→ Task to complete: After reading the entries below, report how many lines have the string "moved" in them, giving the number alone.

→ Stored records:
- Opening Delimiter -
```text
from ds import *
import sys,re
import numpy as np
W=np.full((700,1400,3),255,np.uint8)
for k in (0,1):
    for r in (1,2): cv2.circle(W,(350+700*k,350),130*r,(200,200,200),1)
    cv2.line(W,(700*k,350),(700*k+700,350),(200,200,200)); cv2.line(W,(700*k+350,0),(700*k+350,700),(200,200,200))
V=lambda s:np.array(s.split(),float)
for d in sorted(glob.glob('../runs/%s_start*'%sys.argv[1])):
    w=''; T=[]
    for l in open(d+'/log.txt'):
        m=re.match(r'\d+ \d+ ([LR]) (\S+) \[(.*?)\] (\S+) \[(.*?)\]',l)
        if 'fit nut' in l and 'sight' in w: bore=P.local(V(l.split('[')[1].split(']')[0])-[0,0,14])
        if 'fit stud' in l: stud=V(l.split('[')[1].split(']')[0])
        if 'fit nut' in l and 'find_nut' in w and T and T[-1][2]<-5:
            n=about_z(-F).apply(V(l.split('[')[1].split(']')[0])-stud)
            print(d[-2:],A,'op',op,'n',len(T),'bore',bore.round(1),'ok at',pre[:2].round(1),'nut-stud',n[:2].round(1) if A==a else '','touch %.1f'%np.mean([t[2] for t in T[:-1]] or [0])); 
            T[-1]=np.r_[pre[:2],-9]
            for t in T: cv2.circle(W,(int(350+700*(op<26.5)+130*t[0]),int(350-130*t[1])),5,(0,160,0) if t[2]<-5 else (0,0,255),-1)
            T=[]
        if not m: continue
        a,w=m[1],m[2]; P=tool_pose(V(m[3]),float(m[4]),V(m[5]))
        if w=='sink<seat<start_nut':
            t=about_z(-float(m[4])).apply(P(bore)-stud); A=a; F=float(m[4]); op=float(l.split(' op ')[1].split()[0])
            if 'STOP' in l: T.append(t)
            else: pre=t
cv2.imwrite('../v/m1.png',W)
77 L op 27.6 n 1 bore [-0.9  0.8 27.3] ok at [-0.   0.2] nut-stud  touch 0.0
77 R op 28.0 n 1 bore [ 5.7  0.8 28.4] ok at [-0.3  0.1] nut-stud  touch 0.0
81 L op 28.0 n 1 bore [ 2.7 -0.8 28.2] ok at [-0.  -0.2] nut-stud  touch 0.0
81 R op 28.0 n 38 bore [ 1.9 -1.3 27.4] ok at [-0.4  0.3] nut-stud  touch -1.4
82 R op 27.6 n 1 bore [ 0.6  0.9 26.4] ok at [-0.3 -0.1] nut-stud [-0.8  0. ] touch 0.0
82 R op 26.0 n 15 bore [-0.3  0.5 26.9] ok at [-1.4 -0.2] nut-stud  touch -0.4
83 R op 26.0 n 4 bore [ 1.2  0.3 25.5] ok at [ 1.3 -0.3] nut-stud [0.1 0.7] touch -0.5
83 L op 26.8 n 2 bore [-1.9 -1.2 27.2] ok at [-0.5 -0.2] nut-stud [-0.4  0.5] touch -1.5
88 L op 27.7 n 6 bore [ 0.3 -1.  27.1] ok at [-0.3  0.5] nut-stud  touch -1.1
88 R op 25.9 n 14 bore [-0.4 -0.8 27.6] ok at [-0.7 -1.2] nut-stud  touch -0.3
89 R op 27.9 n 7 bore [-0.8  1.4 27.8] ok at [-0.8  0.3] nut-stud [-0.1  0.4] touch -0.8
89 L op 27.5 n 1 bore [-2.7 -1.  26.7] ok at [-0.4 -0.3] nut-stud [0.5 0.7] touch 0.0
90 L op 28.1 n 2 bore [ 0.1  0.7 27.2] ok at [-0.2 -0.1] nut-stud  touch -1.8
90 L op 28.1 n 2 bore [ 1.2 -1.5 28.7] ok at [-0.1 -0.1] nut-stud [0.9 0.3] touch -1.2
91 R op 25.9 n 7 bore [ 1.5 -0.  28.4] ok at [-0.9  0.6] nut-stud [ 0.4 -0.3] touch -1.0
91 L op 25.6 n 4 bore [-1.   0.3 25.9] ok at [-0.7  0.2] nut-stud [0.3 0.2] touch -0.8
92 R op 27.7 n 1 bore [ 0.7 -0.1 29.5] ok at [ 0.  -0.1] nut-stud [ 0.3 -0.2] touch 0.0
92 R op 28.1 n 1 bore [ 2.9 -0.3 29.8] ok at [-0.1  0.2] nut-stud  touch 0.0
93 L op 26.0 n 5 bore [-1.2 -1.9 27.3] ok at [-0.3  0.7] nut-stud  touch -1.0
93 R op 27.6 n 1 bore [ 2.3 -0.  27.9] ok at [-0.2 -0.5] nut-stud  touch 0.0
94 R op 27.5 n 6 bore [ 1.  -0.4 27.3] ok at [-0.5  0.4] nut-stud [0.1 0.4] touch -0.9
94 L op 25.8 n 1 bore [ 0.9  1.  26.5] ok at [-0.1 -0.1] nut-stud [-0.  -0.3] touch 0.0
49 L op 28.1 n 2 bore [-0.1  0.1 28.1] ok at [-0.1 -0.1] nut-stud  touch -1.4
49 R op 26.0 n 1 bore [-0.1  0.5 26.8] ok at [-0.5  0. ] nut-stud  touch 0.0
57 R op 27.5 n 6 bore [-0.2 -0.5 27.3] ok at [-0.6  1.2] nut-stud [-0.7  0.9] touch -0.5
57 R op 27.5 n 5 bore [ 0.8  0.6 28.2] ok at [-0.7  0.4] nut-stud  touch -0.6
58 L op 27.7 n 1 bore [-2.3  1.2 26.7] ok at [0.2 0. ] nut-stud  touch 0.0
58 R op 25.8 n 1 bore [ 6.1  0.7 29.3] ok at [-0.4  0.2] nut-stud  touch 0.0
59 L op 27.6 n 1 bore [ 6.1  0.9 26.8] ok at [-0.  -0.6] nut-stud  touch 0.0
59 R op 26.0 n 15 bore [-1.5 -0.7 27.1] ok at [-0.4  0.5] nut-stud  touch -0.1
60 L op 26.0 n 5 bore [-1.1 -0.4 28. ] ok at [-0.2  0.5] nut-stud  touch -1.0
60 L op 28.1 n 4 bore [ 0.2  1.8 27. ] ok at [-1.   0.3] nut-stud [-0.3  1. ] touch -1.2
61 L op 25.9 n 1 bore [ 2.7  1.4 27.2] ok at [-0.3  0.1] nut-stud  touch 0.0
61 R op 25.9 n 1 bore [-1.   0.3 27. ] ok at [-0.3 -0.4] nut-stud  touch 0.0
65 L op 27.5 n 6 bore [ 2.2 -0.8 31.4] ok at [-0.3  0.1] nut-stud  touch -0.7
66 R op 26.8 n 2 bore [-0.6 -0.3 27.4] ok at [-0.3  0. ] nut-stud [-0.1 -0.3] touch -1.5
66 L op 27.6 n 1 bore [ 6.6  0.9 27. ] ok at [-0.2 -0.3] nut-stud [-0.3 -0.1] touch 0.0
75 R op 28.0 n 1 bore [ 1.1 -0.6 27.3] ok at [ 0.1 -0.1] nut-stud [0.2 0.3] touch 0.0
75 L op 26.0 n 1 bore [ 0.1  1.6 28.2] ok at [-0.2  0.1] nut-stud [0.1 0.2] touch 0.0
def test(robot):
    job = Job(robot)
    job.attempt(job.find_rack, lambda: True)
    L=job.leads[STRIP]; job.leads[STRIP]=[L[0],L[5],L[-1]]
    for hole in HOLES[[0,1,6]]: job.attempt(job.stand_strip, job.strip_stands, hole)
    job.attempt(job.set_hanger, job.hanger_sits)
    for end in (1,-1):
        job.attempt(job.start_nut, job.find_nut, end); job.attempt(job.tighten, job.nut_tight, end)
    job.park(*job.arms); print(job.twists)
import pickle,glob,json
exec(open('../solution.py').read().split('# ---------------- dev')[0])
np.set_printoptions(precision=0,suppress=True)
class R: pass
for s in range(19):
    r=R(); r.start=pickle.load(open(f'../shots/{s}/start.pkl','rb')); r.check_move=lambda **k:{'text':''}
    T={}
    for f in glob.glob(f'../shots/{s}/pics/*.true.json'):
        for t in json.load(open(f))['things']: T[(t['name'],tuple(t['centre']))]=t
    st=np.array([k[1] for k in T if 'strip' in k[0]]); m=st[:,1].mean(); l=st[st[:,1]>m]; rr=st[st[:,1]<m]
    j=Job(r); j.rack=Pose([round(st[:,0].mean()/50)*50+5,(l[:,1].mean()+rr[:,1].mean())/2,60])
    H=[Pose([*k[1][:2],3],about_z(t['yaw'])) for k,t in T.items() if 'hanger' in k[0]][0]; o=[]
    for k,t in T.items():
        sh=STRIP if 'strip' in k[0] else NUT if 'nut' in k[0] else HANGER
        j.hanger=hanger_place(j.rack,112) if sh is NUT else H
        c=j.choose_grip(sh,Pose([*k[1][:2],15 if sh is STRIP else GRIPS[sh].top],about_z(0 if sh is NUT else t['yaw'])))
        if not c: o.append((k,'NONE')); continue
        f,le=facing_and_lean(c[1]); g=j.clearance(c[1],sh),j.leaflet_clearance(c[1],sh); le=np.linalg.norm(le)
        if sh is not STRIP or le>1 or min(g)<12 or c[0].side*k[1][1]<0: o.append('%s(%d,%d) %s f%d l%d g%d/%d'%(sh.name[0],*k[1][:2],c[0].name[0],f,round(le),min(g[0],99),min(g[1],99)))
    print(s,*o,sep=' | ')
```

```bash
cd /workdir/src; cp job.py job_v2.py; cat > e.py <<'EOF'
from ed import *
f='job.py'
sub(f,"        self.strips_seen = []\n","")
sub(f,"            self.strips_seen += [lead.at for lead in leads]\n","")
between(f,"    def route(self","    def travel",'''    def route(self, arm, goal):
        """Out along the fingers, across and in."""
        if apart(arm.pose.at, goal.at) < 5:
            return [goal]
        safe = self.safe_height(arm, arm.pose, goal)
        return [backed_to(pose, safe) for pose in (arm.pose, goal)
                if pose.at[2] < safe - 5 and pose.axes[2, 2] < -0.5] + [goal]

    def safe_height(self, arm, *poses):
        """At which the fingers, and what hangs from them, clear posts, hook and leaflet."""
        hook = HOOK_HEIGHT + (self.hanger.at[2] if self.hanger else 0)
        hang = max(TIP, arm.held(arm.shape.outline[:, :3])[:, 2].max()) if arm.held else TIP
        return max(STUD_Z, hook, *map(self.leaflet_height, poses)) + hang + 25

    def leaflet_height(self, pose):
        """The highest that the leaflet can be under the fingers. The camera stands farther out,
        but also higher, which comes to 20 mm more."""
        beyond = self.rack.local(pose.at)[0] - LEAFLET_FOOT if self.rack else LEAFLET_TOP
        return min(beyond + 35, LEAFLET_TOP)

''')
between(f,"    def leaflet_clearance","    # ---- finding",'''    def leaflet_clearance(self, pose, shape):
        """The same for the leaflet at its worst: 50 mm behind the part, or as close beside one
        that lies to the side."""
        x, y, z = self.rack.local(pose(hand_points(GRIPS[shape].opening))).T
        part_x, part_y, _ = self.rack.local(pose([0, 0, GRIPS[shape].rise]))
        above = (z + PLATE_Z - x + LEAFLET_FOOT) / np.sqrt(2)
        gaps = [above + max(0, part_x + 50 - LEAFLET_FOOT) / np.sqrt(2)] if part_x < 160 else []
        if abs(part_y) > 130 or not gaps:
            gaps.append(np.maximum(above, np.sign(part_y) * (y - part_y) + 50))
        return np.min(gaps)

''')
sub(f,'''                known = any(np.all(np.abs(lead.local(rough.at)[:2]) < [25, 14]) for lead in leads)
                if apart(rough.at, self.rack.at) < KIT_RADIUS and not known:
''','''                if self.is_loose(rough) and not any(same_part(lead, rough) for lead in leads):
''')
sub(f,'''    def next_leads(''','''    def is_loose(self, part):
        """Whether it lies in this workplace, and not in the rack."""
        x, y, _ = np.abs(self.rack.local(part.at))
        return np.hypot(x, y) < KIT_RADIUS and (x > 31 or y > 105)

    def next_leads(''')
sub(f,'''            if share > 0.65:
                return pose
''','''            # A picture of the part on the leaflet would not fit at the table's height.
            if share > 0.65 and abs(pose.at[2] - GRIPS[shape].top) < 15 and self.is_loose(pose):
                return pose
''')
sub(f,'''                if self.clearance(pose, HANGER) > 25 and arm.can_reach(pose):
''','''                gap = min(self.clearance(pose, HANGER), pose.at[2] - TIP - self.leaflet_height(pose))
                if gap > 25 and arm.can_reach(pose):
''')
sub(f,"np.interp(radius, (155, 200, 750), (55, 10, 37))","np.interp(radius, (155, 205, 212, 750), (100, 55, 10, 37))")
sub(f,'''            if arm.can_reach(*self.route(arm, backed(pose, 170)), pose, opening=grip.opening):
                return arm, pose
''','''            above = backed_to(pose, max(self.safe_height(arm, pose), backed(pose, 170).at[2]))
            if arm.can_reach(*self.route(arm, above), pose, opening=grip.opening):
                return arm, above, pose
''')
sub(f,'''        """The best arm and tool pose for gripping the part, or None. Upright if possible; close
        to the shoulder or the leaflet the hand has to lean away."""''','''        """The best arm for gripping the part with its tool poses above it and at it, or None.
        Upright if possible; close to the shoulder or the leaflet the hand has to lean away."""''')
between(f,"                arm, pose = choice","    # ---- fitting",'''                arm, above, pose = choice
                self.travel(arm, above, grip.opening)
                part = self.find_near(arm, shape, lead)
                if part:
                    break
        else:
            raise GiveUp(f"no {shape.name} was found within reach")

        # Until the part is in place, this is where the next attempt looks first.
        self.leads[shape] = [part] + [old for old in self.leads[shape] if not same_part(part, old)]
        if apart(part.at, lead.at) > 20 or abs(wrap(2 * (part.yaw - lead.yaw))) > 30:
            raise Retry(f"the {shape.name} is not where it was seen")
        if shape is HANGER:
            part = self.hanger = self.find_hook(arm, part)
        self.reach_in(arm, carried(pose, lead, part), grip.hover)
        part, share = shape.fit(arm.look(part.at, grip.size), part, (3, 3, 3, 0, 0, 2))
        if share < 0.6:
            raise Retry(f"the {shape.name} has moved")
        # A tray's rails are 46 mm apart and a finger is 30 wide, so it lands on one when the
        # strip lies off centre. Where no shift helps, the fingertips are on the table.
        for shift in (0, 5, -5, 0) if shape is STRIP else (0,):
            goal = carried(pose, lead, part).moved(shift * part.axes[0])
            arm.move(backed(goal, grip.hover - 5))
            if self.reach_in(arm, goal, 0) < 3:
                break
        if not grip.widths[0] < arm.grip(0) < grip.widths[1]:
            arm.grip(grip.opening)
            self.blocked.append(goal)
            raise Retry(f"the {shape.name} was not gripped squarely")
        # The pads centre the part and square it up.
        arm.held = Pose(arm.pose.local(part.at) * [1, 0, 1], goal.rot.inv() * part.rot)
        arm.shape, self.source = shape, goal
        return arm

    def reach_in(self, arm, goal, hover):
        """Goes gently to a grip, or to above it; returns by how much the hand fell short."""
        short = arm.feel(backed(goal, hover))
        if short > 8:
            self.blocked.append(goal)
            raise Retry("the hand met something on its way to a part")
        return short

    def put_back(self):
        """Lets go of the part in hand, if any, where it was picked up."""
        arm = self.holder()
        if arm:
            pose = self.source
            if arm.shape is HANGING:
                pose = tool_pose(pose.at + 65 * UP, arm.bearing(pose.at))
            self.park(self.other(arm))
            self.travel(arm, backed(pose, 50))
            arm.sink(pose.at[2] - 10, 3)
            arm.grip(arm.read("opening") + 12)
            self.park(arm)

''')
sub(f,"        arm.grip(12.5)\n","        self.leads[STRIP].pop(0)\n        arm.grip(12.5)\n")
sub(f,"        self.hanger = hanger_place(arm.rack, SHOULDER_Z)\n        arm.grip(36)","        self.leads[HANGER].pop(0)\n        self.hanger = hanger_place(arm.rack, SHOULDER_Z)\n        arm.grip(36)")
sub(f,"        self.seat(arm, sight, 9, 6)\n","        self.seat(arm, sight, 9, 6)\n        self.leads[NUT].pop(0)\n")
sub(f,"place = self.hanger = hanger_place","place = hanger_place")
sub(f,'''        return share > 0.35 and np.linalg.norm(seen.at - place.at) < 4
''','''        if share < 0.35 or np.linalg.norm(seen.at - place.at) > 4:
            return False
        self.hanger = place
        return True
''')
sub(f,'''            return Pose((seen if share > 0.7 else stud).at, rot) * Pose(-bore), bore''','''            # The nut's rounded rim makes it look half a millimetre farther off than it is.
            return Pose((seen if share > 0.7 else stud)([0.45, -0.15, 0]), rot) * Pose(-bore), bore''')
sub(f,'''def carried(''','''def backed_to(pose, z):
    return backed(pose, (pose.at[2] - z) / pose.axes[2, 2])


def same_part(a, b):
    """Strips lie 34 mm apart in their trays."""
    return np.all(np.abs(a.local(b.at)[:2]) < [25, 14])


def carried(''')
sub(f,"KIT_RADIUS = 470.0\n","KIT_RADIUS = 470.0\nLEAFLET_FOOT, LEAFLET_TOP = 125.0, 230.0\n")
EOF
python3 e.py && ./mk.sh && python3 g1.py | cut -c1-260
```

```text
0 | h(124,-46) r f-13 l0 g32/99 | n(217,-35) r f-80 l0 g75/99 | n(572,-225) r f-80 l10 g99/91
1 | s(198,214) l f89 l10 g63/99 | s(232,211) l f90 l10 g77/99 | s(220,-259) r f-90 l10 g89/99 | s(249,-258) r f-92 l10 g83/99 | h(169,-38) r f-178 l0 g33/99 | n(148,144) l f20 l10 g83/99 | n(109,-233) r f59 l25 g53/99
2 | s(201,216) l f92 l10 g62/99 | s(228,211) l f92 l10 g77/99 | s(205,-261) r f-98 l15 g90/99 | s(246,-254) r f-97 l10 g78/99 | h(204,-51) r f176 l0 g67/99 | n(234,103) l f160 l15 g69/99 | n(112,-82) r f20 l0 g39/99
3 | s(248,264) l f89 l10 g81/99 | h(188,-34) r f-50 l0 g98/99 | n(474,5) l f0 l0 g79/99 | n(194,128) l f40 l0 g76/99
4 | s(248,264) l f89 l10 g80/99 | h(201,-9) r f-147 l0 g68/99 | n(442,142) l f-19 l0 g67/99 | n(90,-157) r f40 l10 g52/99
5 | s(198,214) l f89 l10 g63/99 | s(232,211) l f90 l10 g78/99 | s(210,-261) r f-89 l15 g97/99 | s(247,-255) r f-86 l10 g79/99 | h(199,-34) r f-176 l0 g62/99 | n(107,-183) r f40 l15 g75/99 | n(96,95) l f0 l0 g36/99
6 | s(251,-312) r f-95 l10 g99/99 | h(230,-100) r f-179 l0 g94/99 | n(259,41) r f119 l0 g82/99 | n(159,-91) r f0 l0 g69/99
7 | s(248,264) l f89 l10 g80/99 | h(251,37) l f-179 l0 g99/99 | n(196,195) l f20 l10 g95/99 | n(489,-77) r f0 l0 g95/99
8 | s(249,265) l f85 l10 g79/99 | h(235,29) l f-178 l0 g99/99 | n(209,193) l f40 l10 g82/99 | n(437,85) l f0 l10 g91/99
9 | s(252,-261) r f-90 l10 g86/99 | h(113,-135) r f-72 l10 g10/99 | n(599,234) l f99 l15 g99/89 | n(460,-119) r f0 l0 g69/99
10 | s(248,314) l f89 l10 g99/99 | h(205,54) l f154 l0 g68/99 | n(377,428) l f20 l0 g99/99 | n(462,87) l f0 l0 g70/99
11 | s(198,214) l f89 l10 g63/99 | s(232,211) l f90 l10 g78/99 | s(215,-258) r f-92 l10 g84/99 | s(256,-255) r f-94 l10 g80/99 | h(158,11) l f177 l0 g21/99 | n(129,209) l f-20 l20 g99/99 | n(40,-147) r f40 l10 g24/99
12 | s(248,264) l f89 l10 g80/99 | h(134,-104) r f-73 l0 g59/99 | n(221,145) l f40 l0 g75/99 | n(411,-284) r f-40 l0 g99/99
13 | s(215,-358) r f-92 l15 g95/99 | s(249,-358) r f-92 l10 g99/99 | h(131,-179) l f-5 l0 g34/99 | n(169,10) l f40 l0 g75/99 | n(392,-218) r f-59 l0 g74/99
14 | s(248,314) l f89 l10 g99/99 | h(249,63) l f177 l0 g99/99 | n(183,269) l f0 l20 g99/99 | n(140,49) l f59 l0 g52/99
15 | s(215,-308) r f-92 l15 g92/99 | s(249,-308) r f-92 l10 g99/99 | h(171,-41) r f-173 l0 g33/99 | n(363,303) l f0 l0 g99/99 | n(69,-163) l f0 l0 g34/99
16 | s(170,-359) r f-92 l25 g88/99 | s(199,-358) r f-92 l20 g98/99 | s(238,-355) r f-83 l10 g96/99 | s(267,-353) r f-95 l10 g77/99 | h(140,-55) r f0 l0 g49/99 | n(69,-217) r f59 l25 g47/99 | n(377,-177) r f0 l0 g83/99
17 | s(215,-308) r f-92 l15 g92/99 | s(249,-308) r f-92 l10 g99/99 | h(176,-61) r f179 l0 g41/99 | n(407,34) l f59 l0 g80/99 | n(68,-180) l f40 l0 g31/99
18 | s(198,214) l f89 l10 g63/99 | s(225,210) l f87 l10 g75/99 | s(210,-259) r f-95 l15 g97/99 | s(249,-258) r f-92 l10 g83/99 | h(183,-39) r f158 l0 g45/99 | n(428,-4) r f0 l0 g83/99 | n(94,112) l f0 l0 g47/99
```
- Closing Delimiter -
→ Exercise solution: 2